What will happen to the morning glories? They may be perennial but what if the new people forget to water them two years in a row? What about the lupine? How long can it take neglect and still purple? Gardeners don’t mind dying; we know the seasons much too well for that. We mind not seeing what happens next.

Maybe you groan another way. Most people have a place like the gardener’s curiosity. We feel things that words can’t utter. We lean toward a future we can’t find. We join environmentalists in that groaning.

In an important essay in the May 2 edition of The Nation, Naomi Klein argues that something called capitalism is at war with something called the climate. We know this within our hearts but we don’t really know it yet. We will, after the next tornado terrorizes or the next Sandy strikes.

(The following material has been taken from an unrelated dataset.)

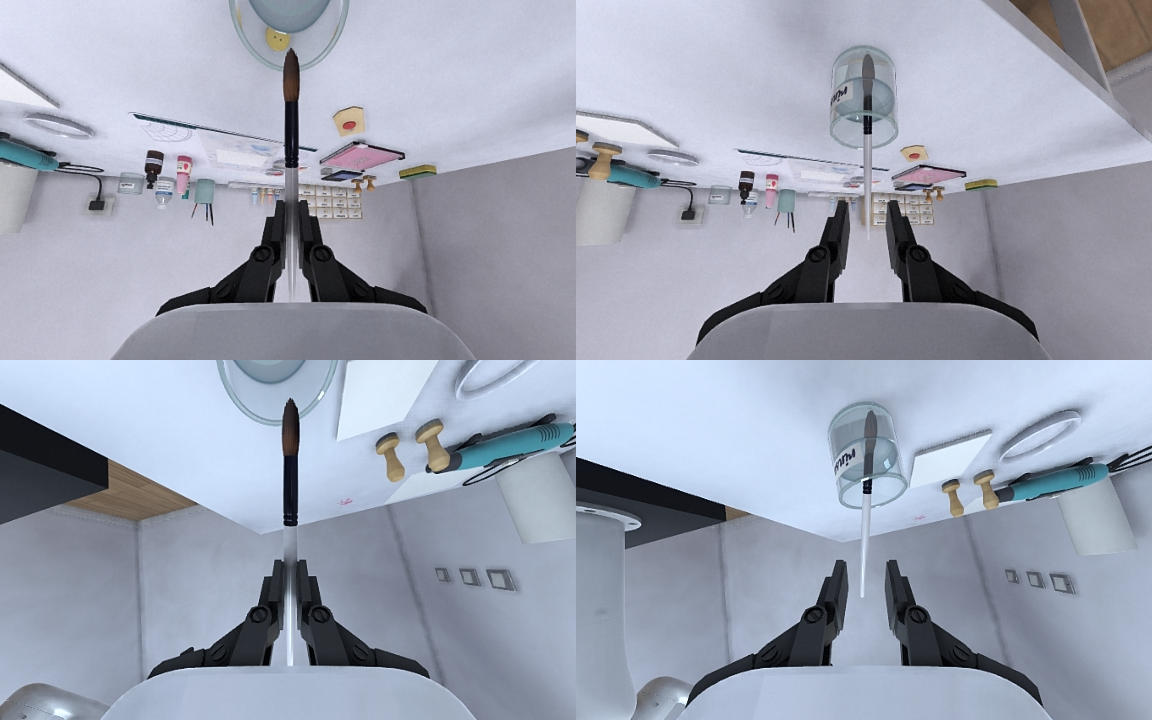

Klein’s argument is part of the gardener’s groan for the future she can’t quite find. Four themes summarize her viewpoint: “Climate change demands that we consume less, but being consumers is what we know. … Climate change is slow, and we are fast. … Climate change is place-based, and we are everywhere at once. … Climate pollutants are invisible, and we have stopped believing in what we cannot see.”

Klein swears she is not judging us or blaming us but instead helping us recognize that we are products of an industrial project -- one intimately, historically linked to fossil fuels.   She referenced a lecture by farmer-poet Wendell Berry, who said all have a duty to love their “homeplace” above all others.

But what about rootless people who live on their computers and always seem to be shopping for home? 

“Stop somewhere,” Berry replied. “And begin the thousand-year-long process of knowing that place.” 

We would begin by remembering the generations, those as far back as we can go and as far forward as we can imagine. Thus, we home. There we garden. There we plant the seeds and the bulbs and count on their growth to continue long after we are gone.

There we “revise” and “revision” over and over again. By planting for the generations, we find the future whose bloom we won’t see.